Que de déception !
Attiré par un thème mystérieux et de bonnes critiques, j'ai malheureusement refermé
les voleurs d'innocence avec un arrière-gout amer mêlé d'incompréhension.
Incompréhension quant au sens de ce que j'ai lu et face au décalage avec les avis qui m'avaient convaincu de le lire.
Amertume car j'ai le sentiment d'avoir été floué par la quatrième de couverture qui est, pour moi, une totale escroquerie :
Non, la recherche de la nature de la "malédiction des soeurs Chapel" n'est pas un sujet traité par le roman. En substance, la raison des faits terribles qui s'y déroulent n'intéressent curieusement personne et restera globalement inexpliquée au-delà de "les hommes c'est mal, ça tue". Episodiquement, l'auteure essaie d'en faire une parabole de la condition féminine dans un procédé qui à mon avis est artificiel, manque cruellement d'à-propos et est pour le moins facile. le reste de la quatrième de couverture enchaine les effets marketings du même tonneau : non, la crédibilité de "Belinda, la mère a l'esprit torturé qui peut prédire leur destin" n'est pas un enjeu du roman et non, Iris "la cadette" - qui est la narratrice au passage - n'aura pas de "sombre choix à faire pour survivre à tout prix". Enfin, la tonalité "gothique" annoncée m'a laissé à l'arrivée sceptique, mais ne chipotons pas, l'inclusion de quelques psychoses fantomatisées / fantômes psychotisés peut amener éventuellement une très vague filiation avec les textes de
Mary Shelley et de ses consoeurs.
Un synopsis plus honnête aurait été à mon sens : "Les six soeurs Chapel sont maudites, le principe mâle leur est fatal. Iris Chapel, cinquième membre de la sororité, a survécu. Des décennies après les faits, elle va nous raconter son histoire. Heureusement dotée d'une hypermnésie quasi inhumaine, elle nous plongera, page après page, dans le quotidien détaillé de cette famille américaine des années 50."
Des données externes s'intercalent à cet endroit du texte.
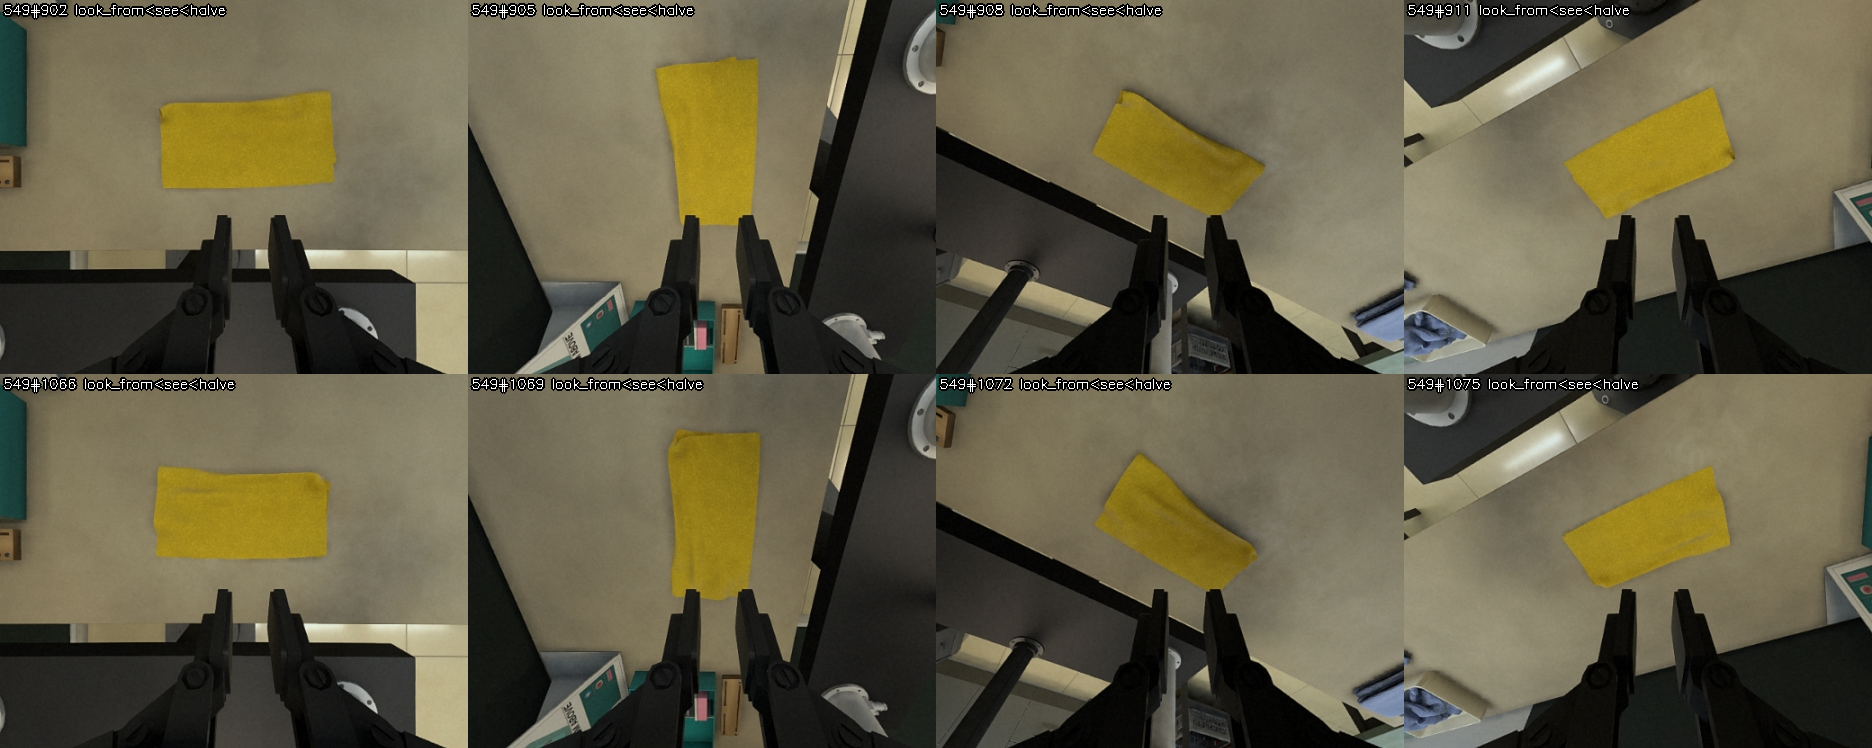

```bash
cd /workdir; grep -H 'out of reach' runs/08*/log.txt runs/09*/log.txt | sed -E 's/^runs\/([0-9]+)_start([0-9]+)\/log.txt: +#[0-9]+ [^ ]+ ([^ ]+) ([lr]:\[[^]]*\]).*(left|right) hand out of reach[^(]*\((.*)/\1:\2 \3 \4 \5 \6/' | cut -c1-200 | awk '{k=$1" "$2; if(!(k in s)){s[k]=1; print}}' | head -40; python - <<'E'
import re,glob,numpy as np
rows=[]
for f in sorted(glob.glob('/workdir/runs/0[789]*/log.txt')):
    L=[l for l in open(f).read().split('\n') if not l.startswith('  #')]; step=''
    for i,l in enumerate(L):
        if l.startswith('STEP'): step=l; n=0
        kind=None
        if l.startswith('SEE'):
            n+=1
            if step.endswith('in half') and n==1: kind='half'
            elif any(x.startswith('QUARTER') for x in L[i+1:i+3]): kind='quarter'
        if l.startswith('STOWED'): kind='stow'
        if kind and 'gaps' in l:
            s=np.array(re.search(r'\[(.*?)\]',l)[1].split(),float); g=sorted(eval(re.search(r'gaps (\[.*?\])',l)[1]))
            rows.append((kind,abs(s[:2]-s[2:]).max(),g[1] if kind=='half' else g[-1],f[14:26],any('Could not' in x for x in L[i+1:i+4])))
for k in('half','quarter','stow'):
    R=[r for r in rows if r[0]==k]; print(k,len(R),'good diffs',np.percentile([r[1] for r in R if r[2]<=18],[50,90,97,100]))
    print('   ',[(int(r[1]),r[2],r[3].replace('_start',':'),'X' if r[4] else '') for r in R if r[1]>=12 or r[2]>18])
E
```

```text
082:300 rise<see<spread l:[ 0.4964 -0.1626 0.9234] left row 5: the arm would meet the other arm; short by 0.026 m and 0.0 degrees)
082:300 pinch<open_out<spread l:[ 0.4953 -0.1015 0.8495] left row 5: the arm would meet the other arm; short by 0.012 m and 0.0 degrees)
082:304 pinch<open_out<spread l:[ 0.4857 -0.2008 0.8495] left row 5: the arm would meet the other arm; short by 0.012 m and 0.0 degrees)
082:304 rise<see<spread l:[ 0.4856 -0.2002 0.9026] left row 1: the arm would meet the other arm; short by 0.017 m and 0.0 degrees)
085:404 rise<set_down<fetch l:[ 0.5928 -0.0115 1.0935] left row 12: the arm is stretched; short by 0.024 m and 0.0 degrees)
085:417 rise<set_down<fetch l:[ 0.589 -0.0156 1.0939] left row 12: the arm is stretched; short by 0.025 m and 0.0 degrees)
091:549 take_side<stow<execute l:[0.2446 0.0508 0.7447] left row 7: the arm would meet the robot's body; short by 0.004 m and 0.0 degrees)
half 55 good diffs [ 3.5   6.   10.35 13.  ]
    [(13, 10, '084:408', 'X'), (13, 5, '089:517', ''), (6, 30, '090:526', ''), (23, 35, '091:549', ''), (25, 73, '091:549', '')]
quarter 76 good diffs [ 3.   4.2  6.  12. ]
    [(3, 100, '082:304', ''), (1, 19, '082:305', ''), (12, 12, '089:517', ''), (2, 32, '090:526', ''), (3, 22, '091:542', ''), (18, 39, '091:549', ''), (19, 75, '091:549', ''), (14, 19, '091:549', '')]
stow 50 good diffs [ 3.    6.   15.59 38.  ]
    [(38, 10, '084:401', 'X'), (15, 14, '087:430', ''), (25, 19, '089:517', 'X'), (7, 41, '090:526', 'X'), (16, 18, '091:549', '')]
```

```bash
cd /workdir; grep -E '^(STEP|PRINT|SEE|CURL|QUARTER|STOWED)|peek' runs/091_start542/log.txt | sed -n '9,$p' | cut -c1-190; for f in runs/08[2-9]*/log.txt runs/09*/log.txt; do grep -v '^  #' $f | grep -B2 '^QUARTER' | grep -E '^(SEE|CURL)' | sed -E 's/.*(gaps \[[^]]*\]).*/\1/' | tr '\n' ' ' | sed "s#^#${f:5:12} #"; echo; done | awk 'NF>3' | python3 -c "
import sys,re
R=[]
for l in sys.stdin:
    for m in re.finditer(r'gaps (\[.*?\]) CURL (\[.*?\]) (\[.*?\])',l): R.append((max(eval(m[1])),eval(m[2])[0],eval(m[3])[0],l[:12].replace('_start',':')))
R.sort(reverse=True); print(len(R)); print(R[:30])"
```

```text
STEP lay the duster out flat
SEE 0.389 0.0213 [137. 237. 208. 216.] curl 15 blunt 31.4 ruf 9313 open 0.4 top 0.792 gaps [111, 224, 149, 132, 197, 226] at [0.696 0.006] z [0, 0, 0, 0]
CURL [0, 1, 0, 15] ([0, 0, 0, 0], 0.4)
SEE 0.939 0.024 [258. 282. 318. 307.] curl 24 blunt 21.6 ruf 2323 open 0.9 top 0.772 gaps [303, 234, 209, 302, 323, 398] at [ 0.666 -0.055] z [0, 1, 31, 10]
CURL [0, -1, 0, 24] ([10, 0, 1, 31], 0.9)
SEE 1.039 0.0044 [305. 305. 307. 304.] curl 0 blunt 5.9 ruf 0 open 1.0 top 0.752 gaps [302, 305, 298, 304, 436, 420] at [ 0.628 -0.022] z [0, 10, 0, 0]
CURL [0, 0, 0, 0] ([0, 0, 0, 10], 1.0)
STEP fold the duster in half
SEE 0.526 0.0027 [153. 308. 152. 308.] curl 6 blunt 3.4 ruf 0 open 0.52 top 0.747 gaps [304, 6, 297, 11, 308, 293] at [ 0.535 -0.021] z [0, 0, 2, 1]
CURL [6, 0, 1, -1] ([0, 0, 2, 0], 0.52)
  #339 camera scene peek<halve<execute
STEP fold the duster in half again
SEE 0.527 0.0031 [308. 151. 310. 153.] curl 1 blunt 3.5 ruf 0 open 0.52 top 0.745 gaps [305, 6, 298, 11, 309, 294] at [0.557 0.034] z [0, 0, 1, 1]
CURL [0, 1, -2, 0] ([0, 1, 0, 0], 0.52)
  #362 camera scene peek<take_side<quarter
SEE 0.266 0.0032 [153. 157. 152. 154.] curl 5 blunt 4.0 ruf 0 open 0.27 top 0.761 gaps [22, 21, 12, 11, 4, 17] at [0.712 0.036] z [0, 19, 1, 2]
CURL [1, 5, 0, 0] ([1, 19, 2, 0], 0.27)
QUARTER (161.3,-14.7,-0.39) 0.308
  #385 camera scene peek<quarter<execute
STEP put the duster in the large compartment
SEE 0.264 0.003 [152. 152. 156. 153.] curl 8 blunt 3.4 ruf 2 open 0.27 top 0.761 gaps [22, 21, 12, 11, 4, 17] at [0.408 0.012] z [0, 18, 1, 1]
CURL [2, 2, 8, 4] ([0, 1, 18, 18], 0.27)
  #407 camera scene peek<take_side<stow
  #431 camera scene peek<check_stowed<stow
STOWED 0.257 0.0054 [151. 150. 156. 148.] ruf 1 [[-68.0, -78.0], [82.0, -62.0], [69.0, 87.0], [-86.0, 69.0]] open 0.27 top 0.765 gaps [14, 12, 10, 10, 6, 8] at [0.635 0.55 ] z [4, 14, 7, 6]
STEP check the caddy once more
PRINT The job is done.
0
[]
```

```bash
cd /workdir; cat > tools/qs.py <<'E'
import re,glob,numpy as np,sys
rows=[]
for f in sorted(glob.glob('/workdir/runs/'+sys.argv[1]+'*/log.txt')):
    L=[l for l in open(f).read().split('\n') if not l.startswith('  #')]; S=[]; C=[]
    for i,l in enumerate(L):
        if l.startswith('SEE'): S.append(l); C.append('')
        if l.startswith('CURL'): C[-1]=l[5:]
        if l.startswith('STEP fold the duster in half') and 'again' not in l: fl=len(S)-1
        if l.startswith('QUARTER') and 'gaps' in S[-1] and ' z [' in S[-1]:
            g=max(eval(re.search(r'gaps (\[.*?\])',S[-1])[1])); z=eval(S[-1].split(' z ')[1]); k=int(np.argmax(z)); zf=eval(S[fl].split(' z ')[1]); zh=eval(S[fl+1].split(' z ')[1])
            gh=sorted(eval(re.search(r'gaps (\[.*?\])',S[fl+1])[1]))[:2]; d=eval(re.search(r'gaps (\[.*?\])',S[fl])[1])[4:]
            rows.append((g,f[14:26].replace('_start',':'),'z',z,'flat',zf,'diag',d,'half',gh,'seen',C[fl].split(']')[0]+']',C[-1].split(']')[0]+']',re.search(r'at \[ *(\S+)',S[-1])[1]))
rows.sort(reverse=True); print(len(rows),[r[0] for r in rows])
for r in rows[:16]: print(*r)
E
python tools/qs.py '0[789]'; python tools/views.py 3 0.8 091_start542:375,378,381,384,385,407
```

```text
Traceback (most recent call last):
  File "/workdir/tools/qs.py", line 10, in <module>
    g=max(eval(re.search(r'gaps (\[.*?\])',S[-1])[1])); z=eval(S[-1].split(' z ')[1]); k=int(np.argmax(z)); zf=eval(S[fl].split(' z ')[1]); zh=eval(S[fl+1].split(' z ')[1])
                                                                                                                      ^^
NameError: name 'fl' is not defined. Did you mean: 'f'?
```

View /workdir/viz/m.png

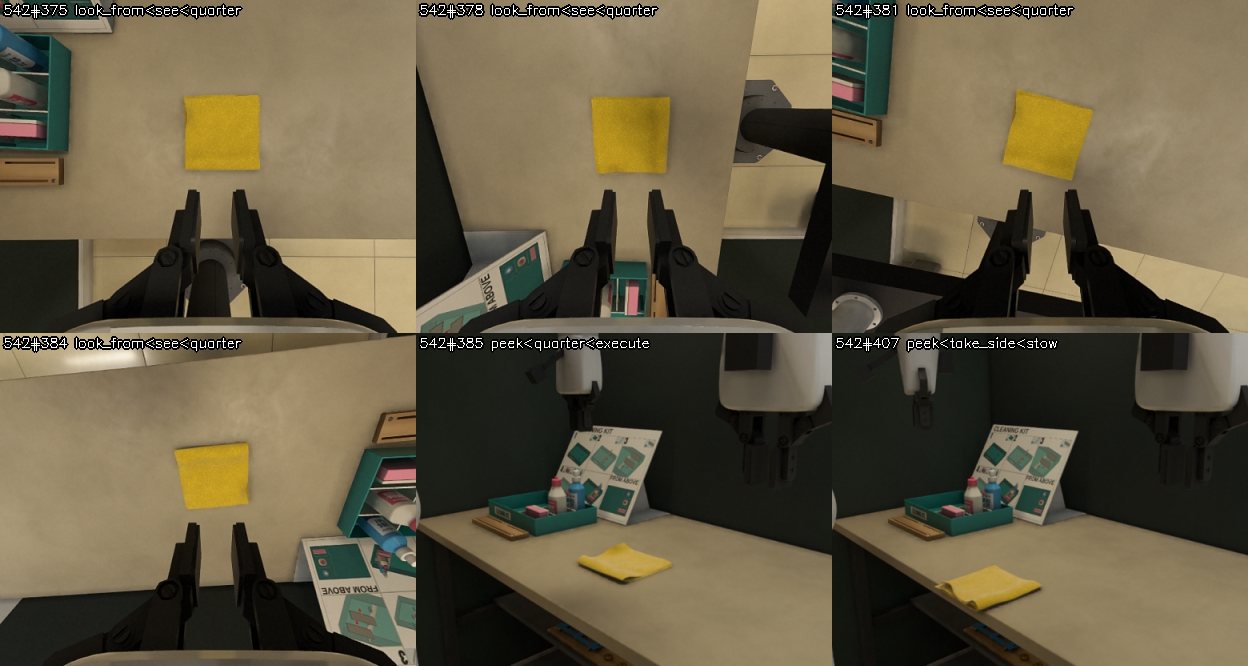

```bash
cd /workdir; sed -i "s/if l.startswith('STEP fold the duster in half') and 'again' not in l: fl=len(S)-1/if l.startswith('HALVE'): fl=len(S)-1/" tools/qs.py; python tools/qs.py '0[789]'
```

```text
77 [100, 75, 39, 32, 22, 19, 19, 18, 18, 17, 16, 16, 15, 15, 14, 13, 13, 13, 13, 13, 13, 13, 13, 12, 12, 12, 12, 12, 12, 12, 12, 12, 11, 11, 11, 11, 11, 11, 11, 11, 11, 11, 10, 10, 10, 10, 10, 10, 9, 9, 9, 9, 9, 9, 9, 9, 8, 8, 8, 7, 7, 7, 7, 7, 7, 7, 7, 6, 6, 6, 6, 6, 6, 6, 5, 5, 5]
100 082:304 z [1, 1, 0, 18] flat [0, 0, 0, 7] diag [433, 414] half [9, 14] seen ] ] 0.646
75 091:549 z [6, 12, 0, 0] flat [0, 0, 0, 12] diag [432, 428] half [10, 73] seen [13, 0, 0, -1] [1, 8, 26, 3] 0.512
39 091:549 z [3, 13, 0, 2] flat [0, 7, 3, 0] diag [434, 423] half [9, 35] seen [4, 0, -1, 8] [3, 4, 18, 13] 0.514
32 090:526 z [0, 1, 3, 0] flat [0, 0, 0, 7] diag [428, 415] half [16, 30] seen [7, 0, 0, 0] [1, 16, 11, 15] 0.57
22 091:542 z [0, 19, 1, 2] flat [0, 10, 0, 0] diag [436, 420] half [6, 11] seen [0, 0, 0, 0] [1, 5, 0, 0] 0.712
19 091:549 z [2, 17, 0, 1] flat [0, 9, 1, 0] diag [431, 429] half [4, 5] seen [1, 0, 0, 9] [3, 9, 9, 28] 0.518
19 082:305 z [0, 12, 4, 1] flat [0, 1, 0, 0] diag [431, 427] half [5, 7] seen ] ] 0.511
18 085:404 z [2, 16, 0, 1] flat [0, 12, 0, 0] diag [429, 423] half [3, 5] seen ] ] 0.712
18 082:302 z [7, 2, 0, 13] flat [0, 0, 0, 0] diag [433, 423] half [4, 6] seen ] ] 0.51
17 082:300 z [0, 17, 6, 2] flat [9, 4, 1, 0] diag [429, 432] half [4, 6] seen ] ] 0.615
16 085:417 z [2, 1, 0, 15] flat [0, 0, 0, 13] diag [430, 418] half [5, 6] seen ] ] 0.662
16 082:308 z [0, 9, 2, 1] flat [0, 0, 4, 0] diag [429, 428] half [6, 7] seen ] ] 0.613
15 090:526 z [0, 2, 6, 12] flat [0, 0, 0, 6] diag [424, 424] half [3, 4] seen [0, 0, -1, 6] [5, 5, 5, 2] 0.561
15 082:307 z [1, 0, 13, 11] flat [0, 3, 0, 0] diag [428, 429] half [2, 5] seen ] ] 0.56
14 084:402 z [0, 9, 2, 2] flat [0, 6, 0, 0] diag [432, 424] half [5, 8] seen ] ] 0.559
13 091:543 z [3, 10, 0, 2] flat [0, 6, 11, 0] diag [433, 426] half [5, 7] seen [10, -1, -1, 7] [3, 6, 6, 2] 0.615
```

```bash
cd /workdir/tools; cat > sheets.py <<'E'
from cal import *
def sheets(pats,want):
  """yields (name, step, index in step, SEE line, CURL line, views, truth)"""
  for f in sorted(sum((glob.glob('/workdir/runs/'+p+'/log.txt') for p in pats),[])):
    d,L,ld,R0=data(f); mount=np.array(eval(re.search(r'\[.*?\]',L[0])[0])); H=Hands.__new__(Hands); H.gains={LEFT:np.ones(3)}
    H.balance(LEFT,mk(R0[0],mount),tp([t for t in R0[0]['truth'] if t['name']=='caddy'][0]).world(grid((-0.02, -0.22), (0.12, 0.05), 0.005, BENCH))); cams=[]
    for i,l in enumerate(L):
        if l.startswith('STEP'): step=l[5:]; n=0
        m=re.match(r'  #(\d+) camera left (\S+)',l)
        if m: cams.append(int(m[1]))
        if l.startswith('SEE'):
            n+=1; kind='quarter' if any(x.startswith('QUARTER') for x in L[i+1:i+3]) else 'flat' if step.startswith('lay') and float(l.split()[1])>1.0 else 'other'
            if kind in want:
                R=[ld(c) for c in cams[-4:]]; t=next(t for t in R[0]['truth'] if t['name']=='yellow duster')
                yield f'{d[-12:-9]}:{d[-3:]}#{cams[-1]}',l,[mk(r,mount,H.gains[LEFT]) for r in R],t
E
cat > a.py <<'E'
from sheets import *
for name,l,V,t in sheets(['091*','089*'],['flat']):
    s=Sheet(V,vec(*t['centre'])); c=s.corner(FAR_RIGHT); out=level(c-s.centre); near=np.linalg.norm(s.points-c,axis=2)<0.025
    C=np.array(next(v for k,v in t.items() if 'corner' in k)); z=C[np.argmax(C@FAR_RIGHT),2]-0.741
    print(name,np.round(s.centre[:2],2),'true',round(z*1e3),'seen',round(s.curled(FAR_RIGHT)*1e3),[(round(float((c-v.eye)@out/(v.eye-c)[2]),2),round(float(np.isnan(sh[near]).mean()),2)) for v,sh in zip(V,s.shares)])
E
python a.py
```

Car oui, la très large majorité du texte consiste en des descriptions de scènes somme toute assez banales et ce avec une minutie plutôt accessoire - comme par exemple l'énumération de la composition précise d'une série de sandwichs et de leurs garnitures ou la liste des cocktails et des boissons servies à chacun des participants à un repas. Ses kilomètres de banalités plutôt ennuyeuses contrastent d'autant avec la brièveté avec laquelle sont expédiés les moments intenses censés être le coeur de l'intrigue.
Et de mon point de vue, le tout manque de cohérence, à commencer par les motivations des personnages. Passons les états d'âmes des hommes dont on se moque royalement (de toute manière, ils sont, au mieux, débiles à manger du foin). Mais les personnages principaux y compris la narratrice, qui passent pourtant un temps fou à nous expliquer ses moindres pensées, prennent bien souvent des décisions incompréhensibles. J'imagine que l'auteure s'essaie à dresser une espèce de tragédie symbolique sensée se suffire à elle-même. "Pourquoi fait elle n'importe quoi, vous demandez vous ? Parce qu'elle est maudite, voyez-vous ! Donc ça finit mal : c'est le destin !" Soit. Encore une fois, le procédé est facile et en tout cas m'a laissé plus que perplexe.
En résumé donc, j'ai été perdu face à l'oeuvre de
Sarai Walker qui, il me semble, évite paresseusement ce qui aurait dû donner corps au projet (le sens de la malédiction, les rapports homme-femme, la psychologie des soeurs, etc) pour laisser au final un empilement de platitudes peu inspirées.